Bulgarian Corruption - Cancer in EU’s Body
By Peter Popham
Bulgaria’s experience reveals the lie in the European Union's claim to have a transformative, purifying effect on the politics of new member states
At about 7.30am on 20 February, a youthful figure with auburn hair to his shoulders presented himself before the Mayor’s office in the city of Varna, Bulgaria, with a banner and a gas canister. Plamen Goranov, 36, had been a leading activist in protests against political corruption that have galvanised the EU’s poorest member state this year. That morning, he sat down in front of the office on a white sheet, shouted out his demand that Mayor Kiril Yordanov resign, poured paraffin over himself and set it alight. Eleven days later, he died.
Two days after that, Mr Yordanov did as Mr Goranov had demanded.
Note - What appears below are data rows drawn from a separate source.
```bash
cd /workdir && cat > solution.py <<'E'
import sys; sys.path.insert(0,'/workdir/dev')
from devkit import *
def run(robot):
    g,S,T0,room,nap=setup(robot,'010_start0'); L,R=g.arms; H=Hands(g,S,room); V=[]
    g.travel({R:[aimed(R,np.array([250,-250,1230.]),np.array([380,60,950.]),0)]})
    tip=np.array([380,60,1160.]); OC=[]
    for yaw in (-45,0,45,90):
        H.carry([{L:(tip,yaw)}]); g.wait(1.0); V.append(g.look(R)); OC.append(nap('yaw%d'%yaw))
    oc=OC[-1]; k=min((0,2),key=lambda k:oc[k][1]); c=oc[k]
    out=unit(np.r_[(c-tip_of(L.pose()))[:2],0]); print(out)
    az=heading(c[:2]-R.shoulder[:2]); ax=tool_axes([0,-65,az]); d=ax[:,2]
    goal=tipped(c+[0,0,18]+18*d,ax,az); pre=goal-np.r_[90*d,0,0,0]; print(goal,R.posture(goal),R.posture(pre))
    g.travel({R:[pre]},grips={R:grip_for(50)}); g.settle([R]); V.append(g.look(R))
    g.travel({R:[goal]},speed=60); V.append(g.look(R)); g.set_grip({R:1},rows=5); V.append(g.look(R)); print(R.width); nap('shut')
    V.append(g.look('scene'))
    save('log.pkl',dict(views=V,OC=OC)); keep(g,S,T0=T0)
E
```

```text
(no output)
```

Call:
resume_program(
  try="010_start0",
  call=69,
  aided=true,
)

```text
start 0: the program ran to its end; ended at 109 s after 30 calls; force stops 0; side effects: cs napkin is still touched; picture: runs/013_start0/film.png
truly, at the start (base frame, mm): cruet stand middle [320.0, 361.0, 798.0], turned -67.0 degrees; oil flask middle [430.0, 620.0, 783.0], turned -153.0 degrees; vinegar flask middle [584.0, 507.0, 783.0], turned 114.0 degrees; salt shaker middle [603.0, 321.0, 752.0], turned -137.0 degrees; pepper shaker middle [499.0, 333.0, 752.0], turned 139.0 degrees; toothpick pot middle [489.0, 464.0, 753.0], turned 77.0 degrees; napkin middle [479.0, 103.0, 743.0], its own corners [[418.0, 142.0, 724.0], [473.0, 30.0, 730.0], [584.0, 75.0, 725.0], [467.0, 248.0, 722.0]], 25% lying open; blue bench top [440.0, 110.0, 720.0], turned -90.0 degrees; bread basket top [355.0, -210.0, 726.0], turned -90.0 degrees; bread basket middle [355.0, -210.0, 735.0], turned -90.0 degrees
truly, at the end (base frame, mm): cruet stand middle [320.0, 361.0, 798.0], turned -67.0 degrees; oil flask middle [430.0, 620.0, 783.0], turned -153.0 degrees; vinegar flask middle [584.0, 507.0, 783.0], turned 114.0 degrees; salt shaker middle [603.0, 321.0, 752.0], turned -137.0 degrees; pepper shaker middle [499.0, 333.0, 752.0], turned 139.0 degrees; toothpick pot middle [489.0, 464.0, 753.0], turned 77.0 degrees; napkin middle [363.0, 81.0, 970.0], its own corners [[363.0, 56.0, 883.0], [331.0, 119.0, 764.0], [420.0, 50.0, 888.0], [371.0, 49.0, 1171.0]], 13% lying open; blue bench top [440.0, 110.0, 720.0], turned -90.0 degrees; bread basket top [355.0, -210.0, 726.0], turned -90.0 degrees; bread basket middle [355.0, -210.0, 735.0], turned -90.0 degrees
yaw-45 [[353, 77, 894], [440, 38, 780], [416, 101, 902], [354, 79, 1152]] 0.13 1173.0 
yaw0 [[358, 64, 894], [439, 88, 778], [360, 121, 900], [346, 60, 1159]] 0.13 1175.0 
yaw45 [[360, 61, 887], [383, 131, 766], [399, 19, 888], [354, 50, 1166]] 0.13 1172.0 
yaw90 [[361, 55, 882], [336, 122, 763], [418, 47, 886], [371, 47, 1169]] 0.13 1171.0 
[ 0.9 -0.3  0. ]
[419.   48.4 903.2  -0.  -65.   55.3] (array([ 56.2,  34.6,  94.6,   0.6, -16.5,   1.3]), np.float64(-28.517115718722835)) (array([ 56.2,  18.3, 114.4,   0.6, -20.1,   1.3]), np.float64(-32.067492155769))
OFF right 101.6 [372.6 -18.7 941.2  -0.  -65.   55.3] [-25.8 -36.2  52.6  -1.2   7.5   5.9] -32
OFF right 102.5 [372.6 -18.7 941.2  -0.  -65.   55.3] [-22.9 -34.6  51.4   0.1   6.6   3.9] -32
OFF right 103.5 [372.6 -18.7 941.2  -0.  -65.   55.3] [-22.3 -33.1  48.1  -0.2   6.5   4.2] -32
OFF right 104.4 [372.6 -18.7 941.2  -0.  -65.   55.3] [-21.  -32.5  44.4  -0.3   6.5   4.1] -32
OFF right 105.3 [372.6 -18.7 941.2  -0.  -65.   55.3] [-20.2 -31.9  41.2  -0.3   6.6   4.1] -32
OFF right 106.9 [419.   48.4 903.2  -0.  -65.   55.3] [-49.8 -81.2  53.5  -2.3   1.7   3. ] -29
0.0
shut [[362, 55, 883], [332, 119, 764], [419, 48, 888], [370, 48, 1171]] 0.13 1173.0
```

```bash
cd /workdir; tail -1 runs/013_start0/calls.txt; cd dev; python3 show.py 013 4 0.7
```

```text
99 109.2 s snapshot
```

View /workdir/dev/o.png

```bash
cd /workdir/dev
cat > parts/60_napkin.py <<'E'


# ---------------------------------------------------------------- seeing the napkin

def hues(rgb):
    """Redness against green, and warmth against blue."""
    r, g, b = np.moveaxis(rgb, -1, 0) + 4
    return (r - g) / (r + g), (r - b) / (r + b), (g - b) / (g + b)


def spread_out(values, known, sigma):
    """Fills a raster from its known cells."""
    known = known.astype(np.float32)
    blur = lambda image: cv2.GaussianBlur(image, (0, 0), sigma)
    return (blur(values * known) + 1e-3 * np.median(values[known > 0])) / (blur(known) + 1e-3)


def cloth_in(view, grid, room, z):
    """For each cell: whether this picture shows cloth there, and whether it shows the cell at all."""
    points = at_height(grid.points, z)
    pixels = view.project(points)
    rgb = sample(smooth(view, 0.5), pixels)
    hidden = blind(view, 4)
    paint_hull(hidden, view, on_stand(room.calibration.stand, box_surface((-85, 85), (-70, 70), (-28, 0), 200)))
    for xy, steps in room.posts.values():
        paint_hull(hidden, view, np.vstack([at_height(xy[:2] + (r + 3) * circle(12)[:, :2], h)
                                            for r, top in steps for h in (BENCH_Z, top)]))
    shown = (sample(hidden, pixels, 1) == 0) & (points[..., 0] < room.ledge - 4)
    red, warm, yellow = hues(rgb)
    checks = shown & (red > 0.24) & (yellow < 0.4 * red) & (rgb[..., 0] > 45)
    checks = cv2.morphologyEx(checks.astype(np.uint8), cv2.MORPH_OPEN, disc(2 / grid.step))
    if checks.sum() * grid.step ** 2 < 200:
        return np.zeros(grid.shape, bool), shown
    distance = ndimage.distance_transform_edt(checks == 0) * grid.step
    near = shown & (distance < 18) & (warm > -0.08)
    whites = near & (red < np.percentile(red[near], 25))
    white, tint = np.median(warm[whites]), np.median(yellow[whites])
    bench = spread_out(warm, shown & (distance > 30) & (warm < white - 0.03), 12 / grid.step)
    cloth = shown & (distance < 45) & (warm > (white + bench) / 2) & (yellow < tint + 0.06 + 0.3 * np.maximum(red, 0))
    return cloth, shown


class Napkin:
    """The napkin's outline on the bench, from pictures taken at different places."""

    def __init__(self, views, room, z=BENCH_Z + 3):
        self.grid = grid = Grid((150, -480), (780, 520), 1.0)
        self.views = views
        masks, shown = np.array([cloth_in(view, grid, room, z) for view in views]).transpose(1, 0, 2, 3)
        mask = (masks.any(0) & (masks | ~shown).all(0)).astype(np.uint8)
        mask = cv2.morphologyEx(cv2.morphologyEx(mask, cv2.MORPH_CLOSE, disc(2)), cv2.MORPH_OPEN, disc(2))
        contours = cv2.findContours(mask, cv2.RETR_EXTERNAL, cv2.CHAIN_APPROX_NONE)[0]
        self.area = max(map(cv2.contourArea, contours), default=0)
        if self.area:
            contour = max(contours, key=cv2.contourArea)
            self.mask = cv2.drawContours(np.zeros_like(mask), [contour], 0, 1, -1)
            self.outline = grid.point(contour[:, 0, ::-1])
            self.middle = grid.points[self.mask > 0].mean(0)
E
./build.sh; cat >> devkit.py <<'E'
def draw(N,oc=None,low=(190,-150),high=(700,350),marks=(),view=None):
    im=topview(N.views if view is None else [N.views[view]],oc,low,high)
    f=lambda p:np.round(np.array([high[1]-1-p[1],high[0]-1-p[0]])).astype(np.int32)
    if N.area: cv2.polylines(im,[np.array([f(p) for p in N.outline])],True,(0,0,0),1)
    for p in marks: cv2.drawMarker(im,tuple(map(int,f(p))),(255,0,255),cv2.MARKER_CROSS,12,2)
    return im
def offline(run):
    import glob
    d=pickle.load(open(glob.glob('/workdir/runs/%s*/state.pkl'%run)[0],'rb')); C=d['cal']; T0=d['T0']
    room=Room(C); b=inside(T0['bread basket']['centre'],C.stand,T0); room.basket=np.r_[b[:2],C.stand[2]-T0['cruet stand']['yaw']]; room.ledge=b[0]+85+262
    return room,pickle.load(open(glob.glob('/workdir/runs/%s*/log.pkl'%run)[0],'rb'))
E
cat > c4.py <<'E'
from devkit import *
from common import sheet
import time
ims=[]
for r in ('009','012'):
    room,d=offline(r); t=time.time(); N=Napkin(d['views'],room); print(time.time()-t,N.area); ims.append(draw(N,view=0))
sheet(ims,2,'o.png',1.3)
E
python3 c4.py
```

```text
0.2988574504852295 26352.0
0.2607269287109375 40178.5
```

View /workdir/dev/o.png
And soon after that, Prime Minister Boiko Borisov, whom the protesters also accused of flagrant corruption, went the same way, which is why Bulgaria is going to the polls on Sunday, months ahead of schedule.
Plamen Goranov, in other words, and the four other Bulgarian activists who killed themselves in the same way in February and March, achieved what years of tortuous and expensive scrutiny by the European Union prior to Bulgaria’s admission failed to: they threw a harsh light on the rotten state of Bulgarian politics, and forced it to change.
Bulgaria and Romania went through the motions of renouncing communism after the fall of the Berlin Wall, but the reforms were cosmetic, and most of the party nomenklatura managed to cling on. Nothing substantive has changed since then, and today this entrenched and rotten elite dominate parliament and the economy, just like in the bad old days; they intimidate the media and are believed to be in league with organised crime.
All this constitutes a serious problem for the EU, a cancer in the union’s body politic that is bound to grow more serious with the passage of time. One of the EU’s strongest propaganda points is that when it expands it has a transformative effect on a new member state, not only electrifying its economy but also purifying its politics and imposing modern values on its society.
Bulgaria’s experience proves the claim to be threadbare. British Eurosceptics blame the union for poking its nose into our affairs, but when such interference is actually meaningful – when an applicant state is at the door, cap in hand, and Brussels really has some leverage – it has, in the case of Bulgaria and Romania, signally failed to jump-start radical reform.
Mr Goranov’s comrades link his name with Jan Palach, the Czech hero of 1969 who burned himself to death after the invasion by Soviet tanks, and Mohamed Bouazizi, the Tunisian street vendor whose self-immolation sparked the Arab Spring. In the same breath, they should also recall Thupten Ngodup, an exile in Delhi and the first Tibetan to die this way, back in 1998, anticipating by more than a decade the 100 and more Tibetans who have chosen the same end. But Ngodup’s death was no more efficacious against the Chinese behemoth than was Palach’s against the Soviets.
Serious hunger strikes, such as the ones at the Maze prison in Northern Ireland in 1981 and the ones in progress in Guantanamo Bay, are self-immolations in slow motion, the slowness dictated either by a desire to leave options open or by lack of access to paraffin and matches. But every determined hunger strike, like every self-immolation, is a garish sign of political failure: in civilised countries, no confrontation should ever come to such a pass.